If you woke up in the morning to find social media buzzing about how attractive you are, you’d probably take it as good news. I know I would — that’s why I’m always posting thirst traps! But I’ve yet to accrue enough compliments to justify a slew of headlines declaring the internet’s collective crush on me. I’m not, in other words, Jacob Frey, the hot mayor of Minneapolis.
But while we normal people could happily bask in the knowledge that our looks have drawn praise from a widened circle of admirers, politicians cannot.
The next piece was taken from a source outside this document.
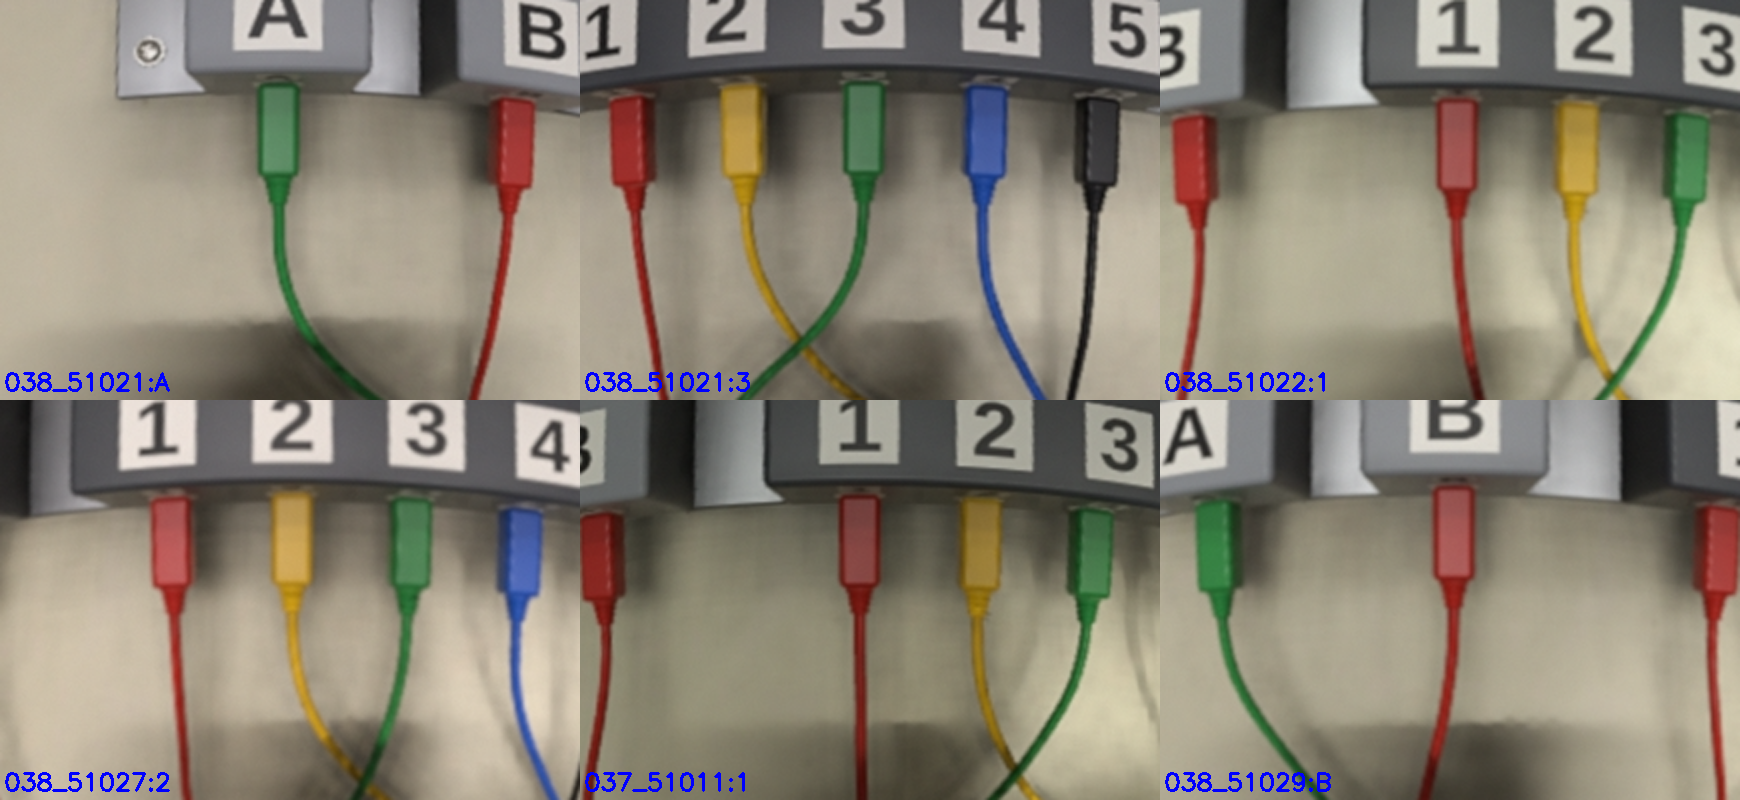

In fact, when everyone starts lusting after a duly elected dude — and handsome men are who this generally happens to, likely because this kind of objectification feels less icky or degrading than it would with a woman — it seems to augur poorly. When I see tweets like, “whoa, my congressman can get it,” I start waiting for the other shoe to drop. Will it turn out they supported an awful, destructive piece of legislation? Do they get their campaign money from a nightmare industry lobby? Have they written or said something, at any point in the past 40 years, that really, indisputably sucks ass?
Consider a few other dudes who rose to dreamboat status, only to plummet in our esteem. Canada’s Prime Minister, Justin Trudeau, was the focus of erotic dreams, revered for his hunkiness as far away as Japan and lusted after all the more when it came out that he sometimes hikes without a shirt on. It’s possible that a couple of years ago, he would have been voted the hottest head of state in the Western world. But over time, it became clear that a nice smile is no substitute for decent politics.
Oh, and that appealingly boyish face of his? He’d been slathering it with dark paint to dress up as people of color, demonstrating just how deeply embedded in the sick ruling class he’d been since birth. It wasn’t the attention paid to his appearance that made him a terrible leader — it just made his cratering that more dramatic.
Still, people are lining up for another horny parade, this time in honor of MP Jagmeet Singh.
Or how about Beto O’Rourke? When he was the guy running in Texas to unseat Senator Ted Cruz, a sweaty toadstool of a man, he had a kind of aw-shucks, sleeves-rolled-up, used-to-be-a-punk charm. He was tall! And wiry! People earnestly speculated that if he ran for president, all the soccer moms of America would be changing their panties twice a day. Unfortunately, it appears he believed this, and now he’s wasting everyone’s time by showing up to debates despite polling around 2 percent nationally. In hindsight, it’s easy to pinpoint right where the tide turned:
Yep, that’s it. Should have quit when this appalling sex tweet went viral. Nothing good was ever going to follow. These days, it’s hard to recall the era of Hot Beto, let alone the fever that would have prompted such a comment. Not even Annie Leibowitz could make him look like a winner.
Damn, John Edwards, there’s another victim of Handsome Politician Syndrome. One day, he’s a rugged, truck-driving, populist heartthrob; the next, we find out he’s paying a studio apartment’s rent for a haircut and spending campaign funds to cover up the child he fathered in the course of an extramarital affair (while his wife was battling cancer, no less). I suppose that when you’re trading on your dudely charms in the political arena, they sometimes carry you too far — as either Gary Hart or Bill Clinton might attest. It would be wiser to vote for ugly men, as Republicans tend to, or, if we must cast our lot with daddy figures, try to downplay and ignore their physical attributes. They don’t need their egos fluffed, first of all, and you don’t want to be cleaning up all those slavering tweets when they’re inevitably shown to be less than perfect.
Besides all that, Jacob Frey primarily deserves his kudos for standing up to Trump on the immigration issue. Being a snack is secondary.
All in all, I think Obama strikes the best balance here. Yes, people enjoyed those beach photos, and they made music videos professing their love, etc., yet it all came with the tacit understanding that he was more dorky-cute than a smoldering stud. (It also helps that people stan Michelle and the Obamas’ marriage as much, if not far more than, Barack himself.) Unless we can dig up some new candidates on this level, maybe we should force everyone in government to wear paper bags over their heads. It would solve any number of problems, no doubt.
Truth be told, though, wherever a politician falls on the hotness scale, I’m probably sick of looking at ’em.